Taking your kids to neighborhood hangouts and local events is a great way for them to meet peers, make friends, and learn how to be a part of the community. It's important to make sure that these events and locations are safe for your children.
Playgrounds. Playgrounds can seem like the most child-friendly places to go -; after all, they are built for kids! But each year in the U.S., more than 200,000 children are treated for playground-related injuries. Most of these injuries are fall-related and occur on swings, monkey bars, or climbing sets.
To reduce the risk of your child being injured at a playground, make sure that the ground underneath and around the play area is a soft material such as rubber, mulch, sand, or wood chips. Make sure the playground is clear of tripping hazards, like tree stumps, and has guardrails that are in good condition. Supervise your child, particularly when on swings, monkey bars, or climbing sets.
Fireworks. Kids and adults alike love watching fireworks. It can be tempting to go over to your neighbor's home to watch them set off a display, or even purchase fireworks yourself. However, fireworks -; even "safe" fireworks such as sparklers -; can reach temperatures exceeding 1,800 degrees and cause serious burns.

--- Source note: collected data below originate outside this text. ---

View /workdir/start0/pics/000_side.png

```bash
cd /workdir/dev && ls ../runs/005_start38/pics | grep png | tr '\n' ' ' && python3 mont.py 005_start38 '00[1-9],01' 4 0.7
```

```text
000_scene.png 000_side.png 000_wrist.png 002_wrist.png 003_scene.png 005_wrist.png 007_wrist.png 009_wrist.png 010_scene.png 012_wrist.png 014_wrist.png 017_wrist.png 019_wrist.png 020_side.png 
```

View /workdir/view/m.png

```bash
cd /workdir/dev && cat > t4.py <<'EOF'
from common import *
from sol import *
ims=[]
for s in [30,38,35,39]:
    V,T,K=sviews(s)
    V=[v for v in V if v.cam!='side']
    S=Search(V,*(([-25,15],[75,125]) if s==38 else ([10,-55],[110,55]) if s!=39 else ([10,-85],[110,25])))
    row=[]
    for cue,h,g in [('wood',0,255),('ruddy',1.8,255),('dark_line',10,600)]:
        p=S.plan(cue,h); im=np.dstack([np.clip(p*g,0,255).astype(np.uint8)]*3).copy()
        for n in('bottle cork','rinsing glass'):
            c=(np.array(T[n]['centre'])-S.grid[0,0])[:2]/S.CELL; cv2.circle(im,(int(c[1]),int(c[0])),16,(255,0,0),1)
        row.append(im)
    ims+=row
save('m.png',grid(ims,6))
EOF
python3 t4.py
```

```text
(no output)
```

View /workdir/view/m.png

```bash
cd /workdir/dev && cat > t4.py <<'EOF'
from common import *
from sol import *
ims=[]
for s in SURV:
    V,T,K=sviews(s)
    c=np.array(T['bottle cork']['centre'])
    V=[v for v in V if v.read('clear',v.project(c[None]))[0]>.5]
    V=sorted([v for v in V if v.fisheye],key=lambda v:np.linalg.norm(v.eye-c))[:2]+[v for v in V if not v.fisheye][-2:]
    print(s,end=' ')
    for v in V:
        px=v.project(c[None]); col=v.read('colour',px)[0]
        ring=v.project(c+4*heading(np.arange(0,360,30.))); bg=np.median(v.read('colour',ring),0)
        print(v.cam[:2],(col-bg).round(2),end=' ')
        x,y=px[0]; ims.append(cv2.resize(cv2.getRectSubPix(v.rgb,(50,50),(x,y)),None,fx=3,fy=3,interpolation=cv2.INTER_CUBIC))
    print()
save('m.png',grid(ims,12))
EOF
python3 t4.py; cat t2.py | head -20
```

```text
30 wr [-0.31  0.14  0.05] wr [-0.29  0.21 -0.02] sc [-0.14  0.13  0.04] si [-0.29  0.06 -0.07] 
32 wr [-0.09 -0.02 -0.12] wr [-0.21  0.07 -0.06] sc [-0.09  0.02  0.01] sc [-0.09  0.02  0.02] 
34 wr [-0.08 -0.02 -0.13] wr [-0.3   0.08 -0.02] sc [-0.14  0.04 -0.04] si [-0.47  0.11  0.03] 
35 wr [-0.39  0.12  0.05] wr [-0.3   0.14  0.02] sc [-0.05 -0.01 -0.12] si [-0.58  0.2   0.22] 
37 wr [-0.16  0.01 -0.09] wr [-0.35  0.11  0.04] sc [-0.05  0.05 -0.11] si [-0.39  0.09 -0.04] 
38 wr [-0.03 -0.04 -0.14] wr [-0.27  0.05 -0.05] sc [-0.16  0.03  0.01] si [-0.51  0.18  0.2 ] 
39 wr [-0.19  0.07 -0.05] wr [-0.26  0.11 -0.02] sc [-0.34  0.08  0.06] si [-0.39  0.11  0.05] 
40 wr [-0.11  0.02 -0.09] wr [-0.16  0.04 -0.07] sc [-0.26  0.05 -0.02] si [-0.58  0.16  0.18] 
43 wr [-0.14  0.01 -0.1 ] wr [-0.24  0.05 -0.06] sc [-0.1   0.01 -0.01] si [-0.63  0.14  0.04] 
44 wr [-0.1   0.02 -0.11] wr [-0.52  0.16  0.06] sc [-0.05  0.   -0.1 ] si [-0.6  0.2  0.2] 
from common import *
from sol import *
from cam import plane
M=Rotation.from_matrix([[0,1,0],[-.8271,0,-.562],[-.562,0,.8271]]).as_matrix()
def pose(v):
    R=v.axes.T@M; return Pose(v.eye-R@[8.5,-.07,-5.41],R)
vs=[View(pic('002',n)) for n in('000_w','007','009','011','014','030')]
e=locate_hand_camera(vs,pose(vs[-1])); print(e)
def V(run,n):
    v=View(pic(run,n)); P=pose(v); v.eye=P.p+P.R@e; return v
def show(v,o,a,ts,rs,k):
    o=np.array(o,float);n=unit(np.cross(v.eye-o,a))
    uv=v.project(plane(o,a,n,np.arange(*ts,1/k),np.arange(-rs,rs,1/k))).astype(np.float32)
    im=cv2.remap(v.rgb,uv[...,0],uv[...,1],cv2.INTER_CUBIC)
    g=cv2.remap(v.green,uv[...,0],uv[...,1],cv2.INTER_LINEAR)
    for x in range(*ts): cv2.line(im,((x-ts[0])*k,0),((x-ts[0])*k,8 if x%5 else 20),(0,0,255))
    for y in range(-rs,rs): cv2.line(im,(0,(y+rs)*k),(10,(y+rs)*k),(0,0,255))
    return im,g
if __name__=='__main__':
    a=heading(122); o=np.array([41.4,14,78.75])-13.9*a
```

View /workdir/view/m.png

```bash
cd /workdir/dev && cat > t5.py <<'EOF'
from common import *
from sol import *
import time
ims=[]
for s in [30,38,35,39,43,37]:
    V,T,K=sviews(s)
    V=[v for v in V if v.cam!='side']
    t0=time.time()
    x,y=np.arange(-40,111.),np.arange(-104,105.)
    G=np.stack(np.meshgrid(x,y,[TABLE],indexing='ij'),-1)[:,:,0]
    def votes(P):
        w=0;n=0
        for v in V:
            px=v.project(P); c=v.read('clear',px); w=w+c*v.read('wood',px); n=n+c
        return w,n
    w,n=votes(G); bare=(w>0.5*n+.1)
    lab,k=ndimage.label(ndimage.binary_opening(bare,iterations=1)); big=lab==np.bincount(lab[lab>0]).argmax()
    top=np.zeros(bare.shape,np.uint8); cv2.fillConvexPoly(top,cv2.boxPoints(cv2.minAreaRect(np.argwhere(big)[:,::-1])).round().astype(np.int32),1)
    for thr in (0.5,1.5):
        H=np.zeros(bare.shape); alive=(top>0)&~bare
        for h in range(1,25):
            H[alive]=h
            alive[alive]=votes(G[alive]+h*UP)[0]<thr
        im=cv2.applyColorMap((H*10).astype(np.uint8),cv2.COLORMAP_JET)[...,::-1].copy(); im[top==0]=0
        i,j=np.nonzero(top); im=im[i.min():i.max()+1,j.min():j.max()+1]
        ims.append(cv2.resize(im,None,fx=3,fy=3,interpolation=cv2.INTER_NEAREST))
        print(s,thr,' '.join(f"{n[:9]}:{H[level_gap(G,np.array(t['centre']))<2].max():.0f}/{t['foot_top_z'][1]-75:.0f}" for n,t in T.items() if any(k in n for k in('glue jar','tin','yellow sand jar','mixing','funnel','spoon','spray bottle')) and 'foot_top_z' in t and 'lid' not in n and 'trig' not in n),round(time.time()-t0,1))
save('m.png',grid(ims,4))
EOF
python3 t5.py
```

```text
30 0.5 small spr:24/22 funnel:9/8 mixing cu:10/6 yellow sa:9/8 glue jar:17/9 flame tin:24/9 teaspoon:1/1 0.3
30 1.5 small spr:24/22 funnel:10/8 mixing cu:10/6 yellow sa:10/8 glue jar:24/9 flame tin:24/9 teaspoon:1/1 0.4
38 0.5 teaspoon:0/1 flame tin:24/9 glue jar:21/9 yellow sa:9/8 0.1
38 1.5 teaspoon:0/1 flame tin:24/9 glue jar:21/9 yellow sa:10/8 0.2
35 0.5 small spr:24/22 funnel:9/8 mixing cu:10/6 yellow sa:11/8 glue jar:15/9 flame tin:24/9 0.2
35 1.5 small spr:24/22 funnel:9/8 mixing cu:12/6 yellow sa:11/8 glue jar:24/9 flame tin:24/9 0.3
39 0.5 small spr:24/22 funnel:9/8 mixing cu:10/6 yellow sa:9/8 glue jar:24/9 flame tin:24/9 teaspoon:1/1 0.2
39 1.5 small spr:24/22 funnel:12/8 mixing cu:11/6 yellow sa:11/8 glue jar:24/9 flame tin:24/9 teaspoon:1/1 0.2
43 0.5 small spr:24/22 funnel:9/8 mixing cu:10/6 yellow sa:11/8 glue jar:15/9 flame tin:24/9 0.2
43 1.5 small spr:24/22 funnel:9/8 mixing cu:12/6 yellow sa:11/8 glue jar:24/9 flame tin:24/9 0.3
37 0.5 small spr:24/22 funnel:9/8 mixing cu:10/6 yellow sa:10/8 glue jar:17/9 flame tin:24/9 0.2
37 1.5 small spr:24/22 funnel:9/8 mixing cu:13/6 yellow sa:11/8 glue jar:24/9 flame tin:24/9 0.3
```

One-quarter of fireworks injuries to kids occur when they are bystanders, and many of the rest occur while they are playing with fireworks under adult supervision. If you and your family are going to enjoy fireworks, the safest way to do so is by attending an event managed by trained professionals. Avoid buying fireworks for home use.
Trampolines. Bouncing on a trampoline may be your child's dream, but trampolines are one of the most common causes of serious, even catastrophic, injury. According to the latest data from the U.S. Consumer Product Safety Commission, in 2014 alone, there were more than 100,000 trampoline-related injuries that had to be treated in an emergency department.
The AAP does not recommend trampolines in any setting. However many kids use them anyway. So while I also do not endorse trampoline use, the following information might be useful to lower injury risk. Make sure the trampoline has a net and shock-absorbing pads covering the springs, hooks, and frames. Allow only one person on at a time, do not allow kids under age six to use a full-size trampoline, and prohibit your kids from doing somersaults or flips. Keep kids from going under the trampoline where they could be injured by someone bouncing above them. Always supervise your kids on a trampoline. And if you own a trampoline, verify your insurance covers trampoline-related injury.
Put down the devices, enjoy the great weather, and spend family time outdoors. Have a safe, healthy, and fun summer!